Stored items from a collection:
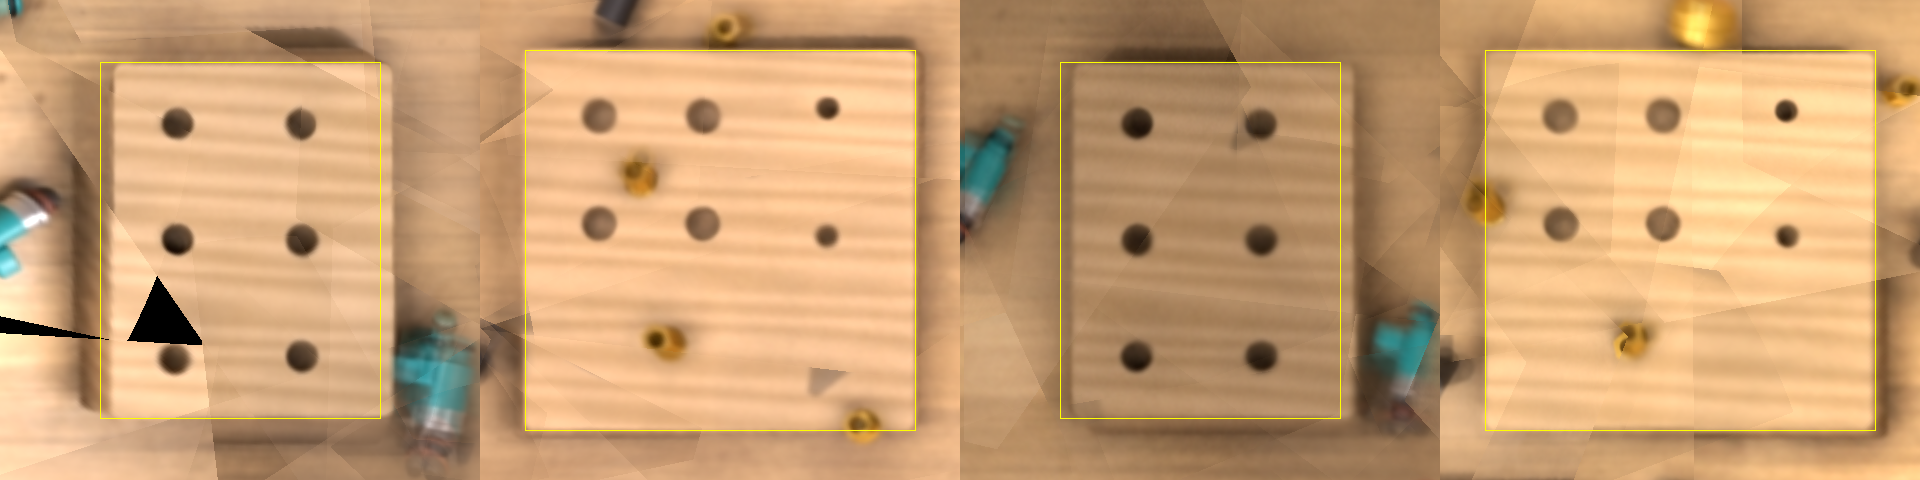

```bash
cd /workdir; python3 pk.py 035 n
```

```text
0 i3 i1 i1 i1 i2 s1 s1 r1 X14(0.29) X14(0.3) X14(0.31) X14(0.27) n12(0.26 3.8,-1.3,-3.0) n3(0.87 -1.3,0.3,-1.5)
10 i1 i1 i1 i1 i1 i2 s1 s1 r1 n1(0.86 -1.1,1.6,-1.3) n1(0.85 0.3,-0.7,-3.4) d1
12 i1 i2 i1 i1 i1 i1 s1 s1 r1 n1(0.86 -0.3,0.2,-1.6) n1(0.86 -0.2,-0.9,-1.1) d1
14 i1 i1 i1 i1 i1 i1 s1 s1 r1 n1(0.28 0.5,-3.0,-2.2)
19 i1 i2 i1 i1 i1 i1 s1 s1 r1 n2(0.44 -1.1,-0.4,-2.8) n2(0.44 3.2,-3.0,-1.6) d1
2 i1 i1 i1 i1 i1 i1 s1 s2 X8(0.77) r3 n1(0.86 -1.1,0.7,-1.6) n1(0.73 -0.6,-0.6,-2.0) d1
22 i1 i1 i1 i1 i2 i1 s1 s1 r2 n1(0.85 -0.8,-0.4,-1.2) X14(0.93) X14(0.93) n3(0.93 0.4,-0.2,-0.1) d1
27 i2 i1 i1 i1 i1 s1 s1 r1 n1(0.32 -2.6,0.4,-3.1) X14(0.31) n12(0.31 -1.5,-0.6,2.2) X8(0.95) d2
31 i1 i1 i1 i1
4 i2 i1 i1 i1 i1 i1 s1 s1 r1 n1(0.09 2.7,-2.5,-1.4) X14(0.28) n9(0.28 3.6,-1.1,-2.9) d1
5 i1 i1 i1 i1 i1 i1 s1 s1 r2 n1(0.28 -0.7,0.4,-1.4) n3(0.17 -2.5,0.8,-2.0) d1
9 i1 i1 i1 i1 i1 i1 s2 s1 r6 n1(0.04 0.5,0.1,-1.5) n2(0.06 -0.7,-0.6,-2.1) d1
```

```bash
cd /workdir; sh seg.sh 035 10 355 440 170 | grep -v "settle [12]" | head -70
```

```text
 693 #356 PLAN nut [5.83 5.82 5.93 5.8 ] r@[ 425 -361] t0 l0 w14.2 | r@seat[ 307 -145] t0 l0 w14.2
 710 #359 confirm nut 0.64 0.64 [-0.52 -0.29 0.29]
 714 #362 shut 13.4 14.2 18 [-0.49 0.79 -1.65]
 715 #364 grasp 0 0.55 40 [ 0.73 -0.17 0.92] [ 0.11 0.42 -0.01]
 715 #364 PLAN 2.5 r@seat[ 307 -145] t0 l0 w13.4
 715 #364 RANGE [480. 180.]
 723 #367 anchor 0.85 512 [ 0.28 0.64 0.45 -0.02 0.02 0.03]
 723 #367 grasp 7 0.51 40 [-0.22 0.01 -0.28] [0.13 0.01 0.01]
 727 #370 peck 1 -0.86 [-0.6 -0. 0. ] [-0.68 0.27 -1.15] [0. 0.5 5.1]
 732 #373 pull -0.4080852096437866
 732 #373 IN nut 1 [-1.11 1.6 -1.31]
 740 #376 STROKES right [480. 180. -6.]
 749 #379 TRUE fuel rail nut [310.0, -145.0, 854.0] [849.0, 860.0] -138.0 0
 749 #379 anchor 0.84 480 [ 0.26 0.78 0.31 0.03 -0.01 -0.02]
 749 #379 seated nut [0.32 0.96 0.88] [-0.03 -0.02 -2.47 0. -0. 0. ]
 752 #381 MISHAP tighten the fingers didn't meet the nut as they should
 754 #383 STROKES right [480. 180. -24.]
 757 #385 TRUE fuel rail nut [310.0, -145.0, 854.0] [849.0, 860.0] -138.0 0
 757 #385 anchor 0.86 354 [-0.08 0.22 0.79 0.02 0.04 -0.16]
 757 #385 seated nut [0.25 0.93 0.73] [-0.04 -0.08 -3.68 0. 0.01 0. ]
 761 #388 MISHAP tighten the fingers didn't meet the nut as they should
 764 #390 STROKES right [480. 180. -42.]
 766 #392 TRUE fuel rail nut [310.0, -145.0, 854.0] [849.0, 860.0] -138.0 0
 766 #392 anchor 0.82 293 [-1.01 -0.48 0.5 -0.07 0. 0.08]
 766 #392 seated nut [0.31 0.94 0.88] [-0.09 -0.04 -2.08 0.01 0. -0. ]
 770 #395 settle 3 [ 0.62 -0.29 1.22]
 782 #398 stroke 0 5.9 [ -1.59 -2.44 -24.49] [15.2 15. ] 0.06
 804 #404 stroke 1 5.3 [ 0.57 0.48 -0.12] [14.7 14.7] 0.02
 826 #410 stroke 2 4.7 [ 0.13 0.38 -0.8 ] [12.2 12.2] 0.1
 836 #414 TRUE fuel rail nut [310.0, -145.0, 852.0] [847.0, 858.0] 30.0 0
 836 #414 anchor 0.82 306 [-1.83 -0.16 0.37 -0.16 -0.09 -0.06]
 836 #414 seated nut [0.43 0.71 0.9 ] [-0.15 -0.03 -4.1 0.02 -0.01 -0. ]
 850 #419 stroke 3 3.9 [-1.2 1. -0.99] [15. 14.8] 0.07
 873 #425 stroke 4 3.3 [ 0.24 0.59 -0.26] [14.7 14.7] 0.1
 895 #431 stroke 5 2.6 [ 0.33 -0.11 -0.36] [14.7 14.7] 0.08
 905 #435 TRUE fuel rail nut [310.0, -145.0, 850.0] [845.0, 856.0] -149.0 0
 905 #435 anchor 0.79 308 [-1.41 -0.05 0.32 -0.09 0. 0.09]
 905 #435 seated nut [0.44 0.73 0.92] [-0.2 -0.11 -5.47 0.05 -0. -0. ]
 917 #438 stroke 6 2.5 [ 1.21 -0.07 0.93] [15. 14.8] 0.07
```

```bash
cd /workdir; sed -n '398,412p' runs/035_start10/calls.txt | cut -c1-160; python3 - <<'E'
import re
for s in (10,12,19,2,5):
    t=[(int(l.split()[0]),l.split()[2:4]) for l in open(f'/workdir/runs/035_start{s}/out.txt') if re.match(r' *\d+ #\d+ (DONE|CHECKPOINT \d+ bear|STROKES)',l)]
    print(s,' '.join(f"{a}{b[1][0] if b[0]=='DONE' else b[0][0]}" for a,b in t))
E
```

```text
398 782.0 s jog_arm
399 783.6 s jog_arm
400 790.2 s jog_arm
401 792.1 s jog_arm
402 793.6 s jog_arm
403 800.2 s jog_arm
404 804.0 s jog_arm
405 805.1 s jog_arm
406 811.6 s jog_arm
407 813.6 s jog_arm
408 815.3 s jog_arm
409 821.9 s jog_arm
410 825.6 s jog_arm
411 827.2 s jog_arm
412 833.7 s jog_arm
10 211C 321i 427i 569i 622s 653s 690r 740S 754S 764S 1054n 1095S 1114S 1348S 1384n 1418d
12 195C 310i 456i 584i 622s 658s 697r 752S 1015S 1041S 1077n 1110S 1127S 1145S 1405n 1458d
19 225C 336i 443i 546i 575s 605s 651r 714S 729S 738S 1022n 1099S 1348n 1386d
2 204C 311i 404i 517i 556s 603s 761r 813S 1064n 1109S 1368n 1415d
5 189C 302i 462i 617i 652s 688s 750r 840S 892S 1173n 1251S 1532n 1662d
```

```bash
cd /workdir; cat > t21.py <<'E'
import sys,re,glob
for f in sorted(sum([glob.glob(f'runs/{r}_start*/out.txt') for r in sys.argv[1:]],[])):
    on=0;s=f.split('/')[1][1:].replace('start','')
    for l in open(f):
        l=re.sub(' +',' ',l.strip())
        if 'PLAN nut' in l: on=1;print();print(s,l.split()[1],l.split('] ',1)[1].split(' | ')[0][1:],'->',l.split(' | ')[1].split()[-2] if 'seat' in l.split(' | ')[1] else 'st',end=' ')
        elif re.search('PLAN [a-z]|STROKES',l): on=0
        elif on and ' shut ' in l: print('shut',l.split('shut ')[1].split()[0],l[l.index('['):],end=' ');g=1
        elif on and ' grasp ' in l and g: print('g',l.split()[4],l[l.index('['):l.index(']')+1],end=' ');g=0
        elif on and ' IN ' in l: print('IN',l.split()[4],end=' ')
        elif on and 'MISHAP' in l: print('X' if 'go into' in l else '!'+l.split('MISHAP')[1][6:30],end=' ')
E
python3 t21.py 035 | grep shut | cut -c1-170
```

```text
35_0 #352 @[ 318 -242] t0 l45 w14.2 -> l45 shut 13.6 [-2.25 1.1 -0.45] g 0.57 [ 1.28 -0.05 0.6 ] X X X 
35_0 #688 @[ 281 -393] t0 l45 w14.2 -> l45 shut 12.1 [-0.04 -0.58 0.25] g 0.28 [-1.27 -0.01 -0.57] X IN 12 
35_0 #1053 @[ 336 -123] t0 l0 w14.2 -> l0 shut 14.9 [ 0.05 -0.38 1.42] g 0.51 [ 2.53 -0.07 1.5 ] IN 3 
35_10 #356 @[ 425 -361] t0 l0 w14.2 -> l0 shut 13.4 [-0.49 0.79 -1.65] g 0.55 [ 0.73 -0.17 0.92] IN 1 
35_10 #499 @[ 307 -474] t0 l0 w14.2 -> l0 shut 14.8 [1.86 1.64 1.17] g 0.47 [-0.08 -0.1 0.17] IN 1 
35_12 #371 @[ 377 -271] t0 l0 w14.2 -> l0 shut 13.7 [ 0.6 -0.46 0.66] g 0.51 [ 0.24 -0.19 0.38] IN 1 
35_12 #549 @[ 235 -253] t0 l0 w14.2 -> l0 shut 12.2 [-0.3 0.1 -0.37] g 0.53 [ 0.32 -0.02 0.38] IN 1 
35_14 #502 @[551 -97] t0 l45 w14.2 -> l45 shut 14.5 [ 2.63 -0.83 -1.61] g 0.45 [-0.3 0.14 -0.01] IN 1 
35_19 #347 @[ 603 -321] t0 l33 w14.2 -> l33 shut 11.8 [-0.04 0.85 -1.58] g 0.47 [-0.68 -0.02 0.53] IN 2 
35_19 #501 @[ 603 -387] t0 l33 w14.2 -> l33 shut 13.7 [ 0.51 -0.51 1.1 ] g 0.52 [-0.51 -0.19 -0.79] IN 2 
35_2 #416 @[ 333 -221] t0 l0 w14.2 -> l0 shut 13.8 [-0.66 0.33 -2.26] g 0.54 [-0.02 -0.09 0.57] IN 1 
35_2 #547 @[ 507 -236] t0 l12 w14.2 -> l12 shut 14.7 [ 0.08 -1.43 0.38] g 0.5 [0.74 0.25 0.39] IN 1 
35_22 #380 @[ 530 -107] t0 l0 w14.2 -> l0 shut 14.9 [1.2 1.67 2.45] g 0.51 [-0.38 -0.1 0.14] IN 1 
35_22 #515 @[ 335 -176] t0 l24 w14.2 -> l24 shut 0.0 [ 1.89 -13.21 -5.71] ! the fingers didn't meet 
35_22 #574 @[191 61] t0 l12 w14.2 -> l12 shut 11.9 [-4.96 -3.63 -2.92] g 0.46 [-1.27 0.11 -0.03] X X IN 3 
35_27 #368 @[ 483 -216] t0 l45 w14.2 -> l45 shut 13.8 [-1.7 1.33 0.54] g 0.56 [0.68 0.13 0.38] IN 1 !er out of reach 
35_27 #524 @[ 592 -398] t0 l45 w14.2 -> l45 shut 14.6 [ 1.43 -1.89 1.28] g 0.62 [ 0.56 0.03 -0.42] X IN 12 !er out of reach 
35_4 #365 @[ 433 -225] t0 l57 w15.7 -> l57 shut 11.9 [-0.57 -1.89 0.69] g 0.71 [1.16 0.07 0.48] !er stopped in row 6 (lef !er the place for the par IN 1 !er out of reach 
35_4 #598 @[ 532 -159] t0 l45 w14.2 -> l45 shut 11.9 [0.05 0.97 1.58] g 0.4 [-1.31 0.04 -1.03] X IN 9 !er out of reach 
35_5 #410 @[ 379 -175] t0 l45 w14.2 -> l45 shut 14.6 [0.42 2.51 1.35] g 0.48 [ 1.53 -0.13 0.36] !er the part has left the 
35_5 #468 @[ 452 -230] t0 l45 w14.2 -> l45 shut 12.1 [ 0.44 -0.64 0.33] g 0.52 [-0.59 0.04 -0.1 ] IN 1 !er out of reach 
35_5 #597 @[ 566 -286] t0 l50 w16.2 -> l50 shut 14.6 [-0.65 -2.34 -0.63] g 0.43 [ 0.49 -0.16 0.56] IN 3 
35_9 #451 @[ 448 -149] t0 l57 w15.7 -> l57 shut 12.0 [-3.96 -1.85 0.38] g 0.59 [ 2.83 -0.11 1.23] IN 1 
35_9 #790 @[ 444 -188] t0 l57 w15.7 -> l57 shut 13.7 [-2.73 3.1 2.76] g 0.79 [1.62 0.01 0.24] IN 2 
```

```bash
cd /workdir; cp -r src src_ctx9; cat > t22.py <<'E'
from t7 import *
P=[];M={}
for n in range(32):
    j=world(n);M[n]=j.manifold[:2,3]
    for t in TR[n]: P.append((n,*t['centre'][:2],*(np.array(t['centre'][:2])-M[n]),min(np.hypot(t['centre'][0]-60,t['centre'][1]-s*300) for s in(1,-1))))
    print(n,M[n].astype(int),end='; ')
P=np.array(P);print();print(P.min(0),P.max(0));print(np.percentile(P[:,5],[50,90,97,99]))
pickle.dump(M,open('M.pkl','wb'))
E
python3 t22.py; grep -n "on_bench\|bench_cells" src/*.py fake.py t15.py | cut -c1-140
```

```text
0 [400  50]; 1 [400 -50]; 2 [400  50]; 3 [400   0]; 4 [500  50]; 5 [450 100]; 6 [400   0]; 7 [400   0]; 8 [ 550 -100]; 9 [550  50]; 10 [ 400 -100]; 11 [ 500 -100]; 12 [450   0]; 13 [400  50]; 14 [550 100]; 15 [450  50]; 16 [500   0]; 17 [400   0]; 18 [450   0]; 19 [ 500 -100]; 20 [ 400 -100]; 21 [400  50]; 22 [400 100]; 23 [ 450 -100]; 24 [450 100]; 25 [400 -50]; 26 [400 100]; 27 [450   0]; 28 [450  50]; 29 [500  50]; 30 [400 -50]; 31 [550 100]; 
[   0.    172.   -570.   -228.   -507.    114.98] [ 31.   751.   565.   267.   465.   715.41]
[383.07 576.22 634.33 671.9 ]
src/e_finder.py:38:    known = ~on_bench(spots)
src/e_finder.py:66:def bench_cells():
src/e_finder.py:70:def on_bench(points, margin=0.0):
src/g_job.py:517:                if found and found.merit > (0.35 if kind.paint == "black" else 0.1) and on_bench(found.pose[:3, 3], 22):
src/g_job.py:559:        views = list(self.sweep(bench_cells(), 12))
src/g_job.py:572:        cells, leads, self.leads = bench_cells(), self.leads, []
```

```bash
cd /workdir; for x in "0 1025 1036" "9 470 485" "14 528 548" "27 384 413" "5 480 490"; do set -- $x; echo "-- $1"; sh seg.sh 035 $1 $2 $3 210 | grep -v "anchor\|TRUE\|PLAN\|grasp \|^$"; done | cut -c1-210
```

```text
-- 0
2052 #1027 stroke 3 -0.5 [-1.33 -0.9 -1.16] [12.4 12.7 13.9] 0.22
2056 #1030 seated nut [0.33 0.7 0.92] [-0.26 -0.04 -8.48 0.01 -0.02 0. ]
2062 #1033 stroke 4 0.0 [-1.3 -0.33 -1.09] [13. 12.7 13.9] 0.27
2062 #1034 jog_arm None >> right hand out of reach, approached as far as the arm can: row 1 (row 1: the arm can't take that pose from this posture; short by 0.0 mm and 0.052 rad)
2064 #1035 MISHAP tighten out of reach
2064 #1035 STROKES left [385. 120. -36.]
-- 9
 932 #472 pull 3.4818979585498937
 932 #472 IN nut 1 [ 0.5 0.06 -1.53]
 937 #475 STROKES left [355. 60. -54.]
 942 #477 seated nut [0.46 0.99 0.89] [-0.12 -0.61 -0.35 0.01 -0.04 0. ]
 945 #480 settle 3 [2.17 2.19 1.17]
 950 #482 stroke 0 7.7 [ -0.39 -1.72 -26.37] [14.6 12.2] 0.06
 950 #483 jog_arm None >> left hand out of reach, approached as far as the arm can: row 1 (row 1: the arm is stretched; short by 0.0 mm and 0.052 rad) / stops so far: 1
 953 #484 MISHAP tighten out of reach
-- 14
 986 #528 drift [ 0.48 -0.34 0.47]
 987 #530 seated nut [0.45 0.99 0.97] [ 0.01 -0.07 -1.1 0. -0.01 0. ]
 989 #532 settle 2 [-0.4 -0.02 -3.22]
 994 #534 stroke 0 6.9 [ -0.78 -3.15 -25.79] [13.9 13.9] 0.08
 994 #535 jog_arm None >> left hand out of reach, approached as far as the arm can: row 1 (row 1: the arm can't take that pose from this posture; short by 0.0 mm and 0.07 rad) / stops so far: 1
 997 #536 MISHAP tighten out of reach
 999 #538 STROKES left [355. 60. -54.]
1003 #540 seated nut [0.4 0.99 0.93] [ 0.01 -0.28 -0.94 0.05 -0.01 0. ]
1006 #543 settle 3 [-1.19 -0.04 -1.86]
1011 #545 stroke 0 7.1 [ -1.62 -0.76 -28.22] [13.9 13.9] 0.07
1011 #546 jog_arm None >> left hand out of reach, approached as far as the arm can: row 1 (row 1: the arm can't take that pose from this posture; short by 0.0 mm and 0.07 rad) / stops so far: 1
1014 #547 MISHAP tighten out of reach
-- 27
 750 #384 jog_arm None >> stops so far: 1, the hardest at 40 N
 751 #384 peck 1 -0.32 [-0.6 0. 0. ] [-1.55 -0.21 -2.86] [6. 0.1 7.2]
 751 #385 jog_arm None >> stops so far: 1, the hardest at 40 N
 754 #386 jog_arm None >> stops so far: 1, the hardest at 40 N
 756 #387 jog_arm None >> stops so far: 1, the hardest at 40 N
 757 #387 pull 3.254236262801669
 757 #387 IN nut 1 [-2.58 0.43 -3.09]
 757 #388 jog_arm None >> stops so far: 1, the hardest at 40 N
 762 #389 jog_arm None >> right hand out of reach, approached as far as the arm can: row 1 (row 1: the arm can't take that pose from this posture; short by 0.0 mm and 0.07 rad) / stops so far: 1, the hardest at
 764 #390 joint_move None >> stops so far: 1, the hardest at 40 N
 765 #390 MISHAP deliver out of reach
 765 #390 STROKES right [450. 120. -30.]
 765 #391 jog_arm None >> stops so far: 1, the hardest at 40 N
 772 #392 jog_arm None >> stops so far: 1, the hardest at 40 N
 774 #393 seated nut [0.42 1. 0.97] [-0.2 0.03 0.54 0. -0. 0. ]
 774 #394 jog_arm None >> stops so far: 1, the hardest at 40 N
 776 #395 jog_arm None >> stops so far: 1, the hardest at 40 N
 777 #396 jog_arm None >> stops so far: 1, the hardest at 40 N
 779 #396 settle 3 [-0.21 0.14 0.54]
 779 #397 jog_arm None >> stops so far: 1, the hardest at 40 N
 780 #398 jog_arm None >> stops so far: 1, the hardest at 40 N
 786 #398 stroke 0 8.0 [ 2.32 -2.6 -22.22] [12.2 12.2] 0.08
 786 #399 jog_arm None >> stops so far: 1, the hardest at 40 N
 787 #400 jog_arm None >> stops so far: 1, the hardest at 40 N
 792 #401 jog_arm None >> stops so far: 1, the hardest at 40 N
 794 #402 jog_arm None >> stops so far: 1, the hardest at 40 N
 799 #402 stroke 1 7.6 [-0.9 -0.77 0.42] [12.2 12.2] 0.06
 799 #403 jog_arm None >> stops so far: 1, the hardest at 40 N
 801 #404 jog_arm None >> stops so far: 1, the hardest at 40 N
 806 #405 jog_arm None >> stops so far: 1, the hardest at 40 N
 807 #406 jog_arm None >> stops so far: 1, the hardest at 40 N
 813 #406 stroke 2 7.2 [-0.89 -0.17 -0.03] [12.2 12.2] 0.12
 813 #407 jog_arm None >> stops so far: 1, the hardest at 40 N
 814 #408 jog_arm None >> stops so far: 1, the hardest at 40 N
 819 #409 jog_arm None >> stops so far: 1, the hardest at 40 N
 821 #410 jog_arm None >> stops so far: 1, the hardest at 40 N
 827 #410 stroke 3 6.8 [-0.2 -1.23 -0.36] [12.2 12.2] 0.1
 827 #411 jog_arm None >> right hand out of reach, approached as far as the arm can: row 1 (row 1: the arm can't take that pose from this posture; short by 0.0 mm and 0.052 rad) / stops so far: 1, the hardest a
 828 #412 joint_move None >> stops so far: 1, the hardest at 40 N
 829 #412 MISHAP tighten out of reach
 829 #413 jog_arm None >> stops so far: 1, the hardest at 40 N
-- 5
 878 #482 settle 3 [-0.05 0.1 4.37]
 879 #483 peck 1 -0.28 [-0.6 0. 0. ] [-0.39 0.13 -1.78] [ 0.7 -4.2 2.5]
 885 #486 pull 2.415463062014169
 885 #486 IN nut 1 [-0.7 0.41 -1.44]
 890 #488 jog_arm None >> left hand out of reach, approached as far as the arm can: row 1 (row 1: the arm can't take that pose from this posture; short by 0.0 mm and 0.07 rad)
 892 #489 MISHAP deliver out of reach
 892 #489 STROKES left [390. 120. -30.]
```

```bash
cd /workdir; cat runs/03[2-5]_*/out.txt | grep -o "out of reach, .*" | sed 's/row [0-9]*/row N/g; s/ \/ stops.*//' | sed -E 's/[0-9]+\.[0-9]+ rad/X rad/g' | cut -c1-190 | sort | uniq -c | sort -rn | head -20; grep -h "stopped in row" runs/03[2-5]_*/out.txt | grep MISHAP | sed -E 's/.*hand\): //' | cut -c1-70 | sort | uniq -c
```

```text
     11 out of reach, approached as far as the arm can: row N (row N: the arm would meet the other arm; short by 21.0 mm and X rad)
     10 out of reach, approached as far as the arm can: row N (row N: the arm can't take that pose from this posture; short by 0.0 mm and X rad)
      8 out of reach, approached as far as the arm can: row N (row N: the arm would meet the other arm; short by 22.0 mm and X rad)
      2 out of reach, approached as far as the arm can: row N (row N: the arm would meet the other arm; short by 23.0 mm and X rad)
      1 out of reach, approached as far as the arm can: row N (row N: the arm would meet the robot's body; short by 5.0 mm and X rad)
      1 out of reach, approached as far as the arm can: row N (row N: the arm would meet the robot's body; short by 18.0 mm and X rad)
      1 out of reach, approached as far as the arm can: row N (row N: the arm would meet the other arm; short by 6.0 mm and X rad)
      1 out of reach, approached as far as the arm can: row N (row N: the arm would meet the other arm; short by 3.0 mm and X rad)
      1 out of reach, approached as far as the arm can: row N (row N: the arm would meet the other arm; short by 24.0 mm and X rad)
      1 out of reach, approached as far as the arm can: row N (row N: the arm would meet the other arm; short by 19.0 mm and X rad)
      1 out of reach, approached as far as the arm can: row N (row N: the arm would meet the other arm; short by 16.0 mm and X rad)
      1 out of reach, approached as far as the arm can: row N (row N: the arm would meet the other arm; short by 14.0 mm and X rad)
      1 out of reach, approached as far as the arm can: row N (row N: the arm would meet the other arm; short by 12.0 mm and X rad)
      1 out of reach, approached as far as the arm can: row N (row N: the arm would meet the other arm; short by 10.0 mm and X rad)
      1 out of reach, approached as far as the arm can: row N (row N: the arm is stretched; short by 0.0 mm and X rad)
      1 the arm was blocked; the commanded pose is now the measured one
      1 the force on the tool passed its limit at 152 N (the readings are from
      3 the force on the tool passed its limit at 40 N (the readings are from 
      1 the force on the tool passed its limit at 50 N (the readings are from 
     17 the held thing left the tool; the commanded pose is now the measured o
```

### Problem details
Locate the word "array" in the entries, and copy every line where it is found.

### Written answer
    for t in TR[n]: P.append((n,*t['centre'][:2],*(np.array(t['centre'][:2])-M[n]),min(np.hypot(t['centre'][0]-60,t['centre'][1]-s*300) for s in(1,-1))))
P=np.array(P);print();print(P.min(0),P.max(0));print(np.percentile(P[:,5],[50,90,97,99]))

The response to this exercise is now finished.